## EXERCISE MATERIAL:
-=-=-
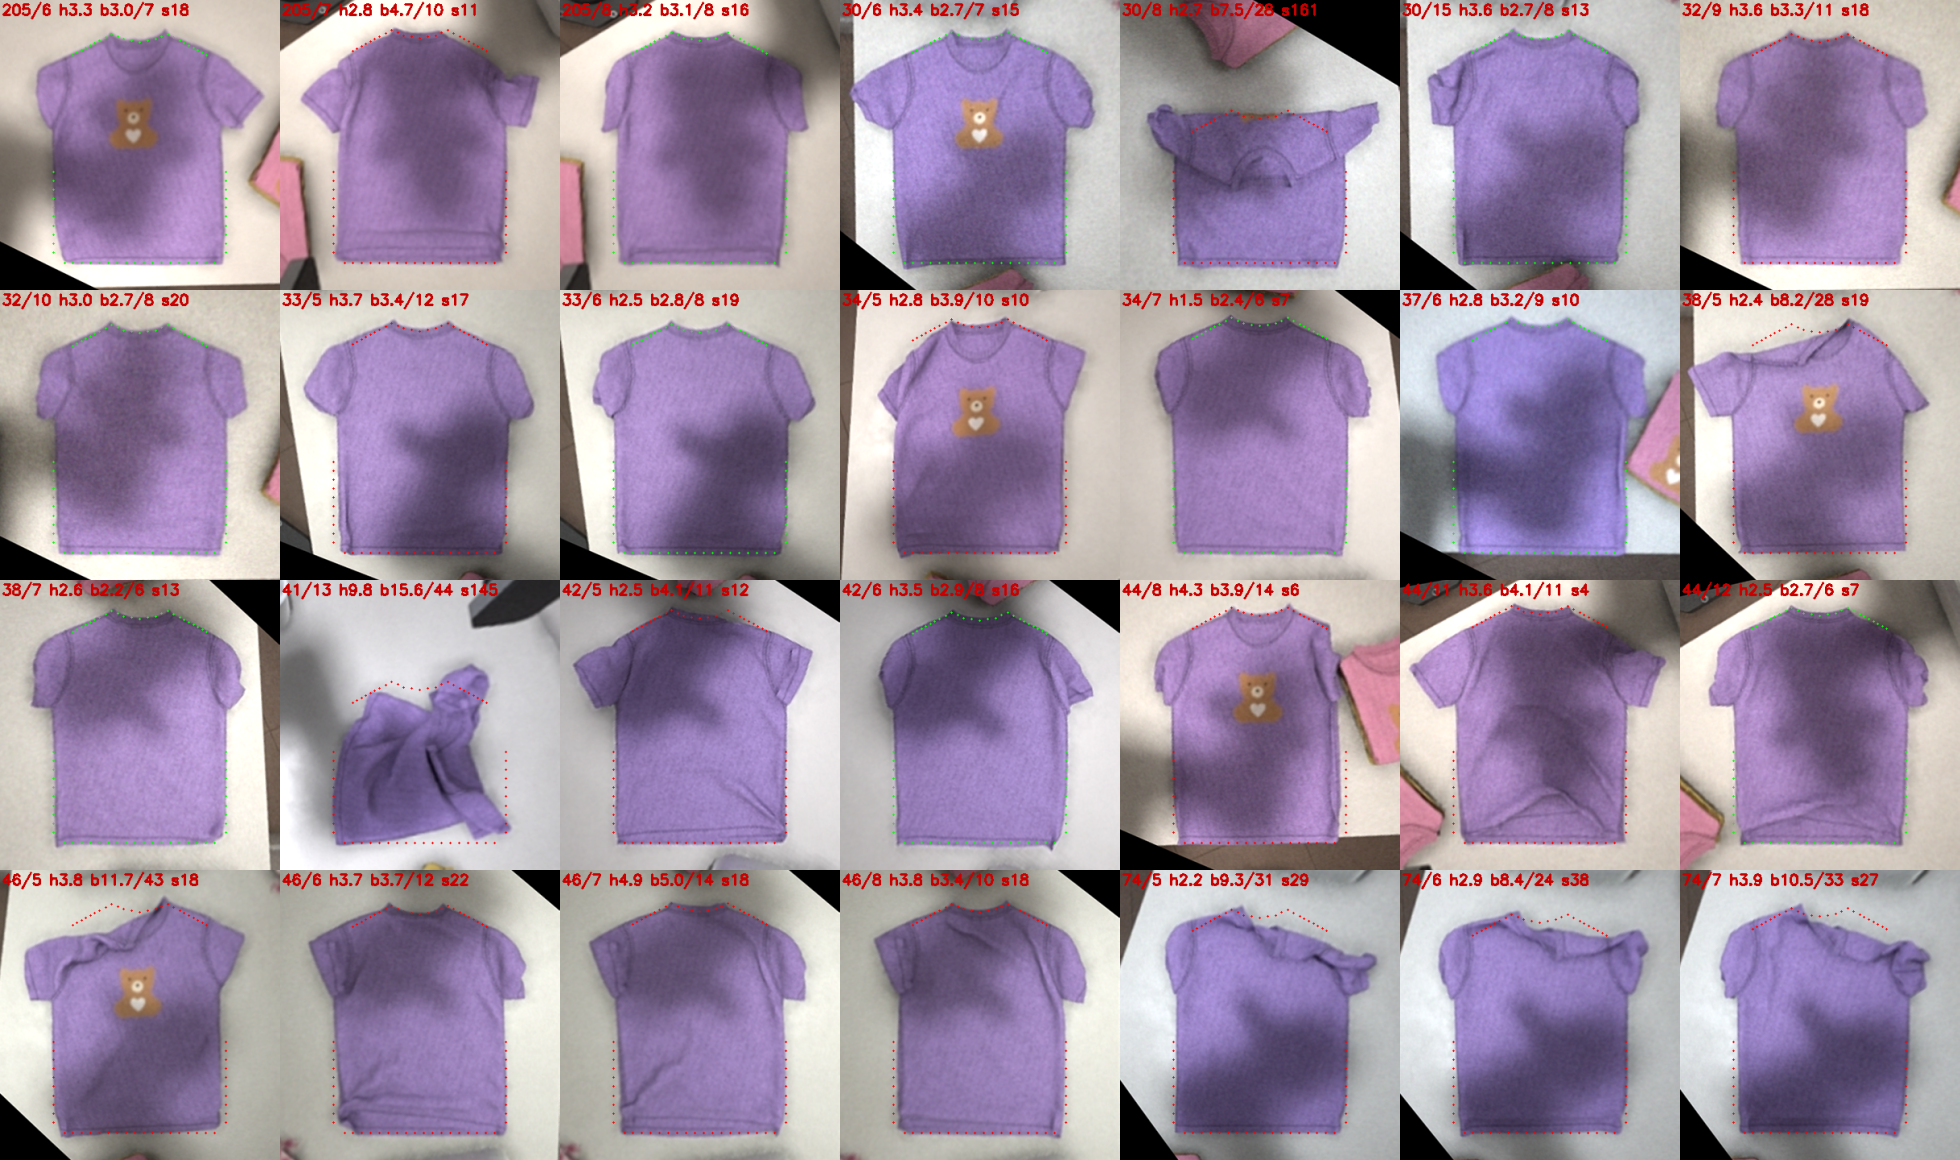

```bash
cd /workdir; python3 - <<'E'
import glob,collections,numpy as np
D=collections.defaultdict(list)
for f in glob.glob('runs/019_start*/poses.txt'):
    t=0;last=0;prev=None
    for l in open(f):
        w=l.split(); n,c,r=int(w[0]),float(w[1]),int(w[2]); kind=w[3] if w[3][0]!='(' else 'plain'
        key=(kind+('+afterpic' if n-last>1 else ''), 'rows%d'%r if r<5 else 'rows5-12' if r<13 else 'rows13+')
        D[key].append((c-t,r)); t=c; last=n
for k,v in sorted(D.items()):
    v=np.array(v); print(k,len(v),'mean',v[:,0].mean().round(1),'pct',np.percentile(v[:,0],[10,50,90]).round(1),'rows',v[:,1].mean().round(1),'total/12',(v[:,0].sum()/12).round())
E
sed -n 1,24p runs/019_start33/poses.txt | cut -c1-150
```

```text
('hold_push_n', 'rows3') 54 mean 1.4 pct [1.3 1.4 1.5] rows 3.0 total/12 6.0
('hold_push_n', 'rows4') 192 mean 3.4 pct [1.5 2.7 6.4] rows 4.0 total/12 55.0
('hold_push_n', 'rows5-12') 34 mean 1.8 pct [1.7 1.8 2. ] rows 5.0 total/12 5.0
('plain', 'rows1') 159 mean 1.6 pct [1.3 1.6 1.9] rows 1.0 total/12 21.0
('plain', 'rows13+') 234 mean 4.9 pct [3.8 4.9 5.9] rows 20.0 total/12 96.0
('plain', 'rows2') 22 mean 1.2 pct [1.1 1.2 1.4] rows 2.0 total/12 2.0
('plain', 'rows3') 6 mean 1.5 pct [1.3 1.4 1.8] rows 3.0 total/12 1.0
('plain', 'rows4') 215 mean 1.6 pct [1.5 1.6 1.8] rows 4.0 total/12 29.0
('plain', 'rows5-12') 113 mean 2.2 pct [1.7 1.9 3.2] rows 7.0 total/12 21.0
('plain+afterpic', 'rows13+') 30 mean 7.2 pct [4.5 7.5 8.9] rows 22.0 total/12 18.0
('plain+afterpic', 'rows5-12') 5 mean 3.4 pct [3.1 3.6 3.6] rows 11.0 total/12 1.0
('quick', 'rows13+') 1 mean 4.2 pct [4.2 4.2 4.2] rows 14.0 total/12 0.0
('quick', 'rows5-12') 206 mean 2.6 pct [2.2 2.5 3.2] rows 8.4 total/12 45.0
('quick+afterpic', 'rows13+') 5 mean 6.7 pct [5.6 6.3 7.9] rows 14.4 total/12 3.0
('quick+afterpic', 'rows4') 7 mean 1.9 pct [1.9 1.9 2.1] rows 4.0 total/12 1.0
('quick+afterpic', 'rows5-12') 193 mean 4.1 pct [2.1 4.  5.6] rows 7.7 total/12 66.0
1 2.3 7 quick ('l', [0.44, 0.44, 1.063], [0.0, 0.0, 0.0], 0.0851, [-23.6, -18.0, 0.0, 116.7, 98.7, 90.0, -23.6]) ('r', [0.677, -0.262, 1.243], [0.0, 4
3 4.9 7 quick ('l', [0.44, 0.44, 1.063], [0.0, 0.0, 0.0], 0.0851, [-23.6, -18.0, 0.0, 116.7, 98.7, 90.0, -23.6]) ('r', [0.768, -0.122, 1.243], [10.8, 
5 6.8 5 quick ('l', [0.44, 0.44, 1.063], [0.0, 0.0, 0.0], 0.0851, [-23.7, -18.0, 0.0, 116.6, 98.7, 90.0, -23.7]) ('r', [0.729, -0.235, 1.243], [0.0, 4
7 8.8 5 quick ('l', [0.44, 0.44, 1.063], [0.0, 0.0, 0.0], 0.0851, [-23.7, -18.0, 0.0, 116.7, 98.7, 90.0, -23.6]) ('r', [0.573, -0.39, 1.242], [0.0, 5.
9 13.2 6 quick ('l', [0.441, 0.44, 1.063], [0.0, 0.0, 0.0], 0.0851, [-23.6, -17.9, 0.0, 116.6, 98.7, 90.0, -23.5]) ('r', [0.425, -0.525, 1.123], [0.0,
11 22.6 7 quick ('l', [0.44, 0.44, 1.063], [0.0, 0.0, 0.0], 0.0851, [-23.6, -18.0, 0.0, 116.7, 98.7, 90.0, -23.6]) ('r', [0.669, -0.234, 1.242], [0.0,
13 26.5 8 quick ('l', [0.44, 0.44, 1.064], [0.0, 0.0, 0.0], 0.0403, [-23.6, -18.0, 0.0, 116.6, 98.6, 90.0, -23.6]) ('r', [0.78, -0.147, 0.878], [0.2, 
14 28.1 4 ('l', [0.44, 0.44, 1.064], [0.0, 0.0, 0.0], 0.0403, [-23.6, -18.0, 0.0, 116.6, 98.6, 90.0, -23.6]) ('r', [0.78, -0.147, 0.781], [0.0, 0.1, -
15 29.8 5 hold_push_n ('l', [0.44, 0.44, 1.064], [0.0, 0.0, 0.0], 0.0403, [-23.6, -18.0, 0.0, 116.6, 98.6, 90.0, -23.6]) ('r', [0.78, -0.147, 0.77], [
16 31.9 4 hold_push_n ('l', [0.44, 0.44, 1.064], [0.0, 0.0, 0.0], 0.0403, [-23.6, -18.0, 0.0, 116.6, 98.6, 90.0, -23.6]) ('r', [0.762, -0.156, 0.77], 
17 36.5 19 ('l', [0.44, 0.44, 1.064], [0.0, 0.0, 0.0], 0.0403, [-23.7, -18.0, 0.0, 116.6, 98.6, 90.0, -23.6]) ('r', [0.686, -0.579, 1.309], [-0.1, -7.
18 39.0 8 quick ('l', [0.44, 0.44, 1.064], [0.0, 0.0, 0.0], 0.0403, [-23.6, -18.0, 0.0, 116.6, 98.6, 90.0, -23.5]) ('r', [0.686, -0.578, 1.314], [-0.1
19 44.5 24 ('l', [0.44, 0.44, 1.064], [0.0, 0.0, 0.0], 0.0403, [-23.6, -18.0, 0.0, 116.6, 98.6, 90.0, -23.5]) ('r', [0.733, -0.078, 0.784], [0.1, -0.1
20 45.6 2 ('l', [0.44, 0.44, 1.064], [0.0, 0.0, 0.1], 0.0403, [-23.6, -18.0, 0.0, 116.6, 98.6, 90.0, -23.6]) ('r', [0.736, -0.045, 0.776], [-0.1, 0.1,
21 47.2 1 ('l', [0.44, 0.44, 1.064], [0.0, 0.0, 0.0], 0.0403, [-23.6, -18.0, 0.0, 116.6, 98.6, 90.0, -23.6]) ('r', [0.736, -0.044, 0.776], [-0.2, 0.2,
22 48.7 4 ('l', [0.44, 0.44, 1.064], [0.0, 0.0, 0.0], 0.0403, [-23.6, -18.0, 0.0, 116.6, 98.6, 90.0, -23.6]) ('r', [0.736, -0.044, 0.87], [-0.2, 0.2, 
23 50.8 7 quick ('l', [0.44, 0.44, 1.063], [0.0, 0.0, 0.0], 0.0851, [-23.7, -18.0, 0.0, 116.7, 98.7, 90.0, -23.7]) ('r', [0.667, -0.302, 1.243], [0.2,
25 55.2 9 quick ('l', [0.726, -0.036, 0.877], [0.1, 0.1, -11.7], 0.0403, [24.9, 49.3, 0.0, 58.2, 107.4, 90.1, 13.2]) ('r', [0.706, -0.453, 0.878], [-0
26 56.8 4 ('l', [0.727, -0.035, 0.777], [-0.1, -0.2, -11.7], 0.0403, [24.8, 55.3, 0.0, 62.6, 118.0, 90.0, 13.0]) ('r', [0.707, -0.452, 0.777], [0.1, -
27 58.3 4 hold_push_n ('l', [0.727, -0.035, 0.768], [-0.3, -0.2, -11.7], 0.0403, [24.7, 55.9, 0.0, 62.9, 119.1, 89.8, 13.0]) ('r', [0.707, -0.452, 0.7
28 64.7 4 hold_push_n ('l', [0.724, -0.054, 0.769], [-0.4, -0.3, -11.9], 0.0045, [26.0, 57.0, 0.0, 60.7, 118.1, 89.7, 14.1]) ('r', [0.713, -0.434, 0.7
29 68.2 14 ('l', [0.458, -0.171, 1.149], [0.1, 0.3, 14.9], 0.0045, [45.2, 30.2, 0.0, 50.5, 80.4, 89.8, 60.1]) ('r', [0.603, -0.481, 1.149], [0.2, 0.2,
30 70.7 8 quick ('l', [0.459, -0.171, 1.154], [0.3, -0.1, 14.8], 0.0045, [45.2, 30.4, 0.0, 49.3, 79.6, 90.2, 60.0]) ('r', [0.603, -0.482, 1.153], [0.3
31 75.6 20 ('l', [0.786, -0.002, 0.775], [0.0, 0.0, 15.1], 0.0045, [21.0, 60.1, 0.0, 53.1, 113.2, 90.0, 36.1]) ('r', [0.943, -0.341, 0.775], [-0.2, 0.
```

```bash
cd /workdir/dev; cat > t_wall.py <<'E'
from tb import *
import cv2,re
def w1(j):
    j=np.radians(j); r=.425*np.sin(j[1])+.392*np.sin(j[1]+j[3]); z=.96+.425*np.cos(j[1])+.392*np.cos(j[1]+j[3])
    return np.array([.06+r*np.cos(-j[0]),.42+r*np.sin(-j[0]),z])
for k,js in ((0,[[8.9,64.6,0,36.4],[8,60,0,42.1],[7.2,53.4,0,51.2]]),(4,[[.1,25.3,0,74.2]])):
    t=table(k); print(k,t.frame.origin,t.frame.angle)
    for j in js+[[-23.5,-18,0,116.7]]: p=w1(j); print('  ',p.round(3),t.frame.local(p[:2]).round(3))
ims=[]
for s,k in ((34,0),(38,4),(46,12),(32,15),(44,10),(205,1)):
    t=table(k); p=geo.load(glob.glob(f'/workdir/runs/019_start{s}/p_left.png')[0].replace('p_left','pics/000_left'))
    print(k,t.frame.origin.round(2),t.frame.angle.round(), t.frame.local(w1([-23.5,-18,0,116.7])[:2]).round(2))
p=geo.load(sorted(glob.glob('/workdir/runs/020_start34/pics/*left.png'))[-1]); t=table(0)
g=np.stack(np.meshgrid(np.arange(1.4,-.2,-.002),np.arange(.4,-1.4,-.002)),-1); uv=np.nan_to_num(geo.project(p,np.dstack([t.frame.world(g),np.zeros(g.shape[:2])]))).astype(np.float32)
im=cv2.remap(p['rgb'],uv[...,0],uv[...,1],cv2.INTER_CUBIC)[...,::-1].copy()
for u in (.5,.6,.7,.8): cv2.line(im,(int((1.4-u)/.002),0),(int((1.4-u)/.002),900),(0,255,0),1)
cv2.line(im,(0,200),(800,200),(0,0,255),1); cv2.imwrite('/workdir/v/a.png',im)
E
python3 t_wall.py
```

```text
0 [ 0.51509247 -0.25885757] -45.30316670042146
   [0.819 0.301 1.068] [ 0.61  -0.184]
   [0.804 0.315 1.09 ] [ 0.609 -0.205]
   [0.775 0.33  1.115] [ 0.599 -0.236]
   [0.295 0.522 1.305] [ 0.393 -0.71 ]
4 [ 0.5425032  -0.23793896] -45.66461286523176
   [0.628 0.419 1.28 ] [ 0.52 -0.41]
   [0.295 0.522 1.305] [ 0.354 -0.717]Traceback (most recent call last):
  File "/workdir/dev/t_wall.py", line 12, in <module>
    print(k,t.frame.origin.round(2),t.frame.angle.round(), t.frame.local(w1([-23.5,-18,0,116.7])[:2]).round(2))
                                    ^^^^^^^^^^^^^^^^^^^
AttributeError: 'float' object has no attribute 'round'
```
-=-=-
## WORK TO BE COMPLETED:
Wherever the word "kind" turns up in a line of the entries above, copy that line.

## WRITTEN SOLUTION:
        w=l.split(); n,c,r=int(w[0]),float(w[1]),int(w[2]); kind=w[3] if w[3][0]!='(' else 'plain'
        key=(kind+('+afterpic' if n-last>1 else ''), 'rows%d'%r if r<5 else 'rows5-12' if r<13 else 'rows13+')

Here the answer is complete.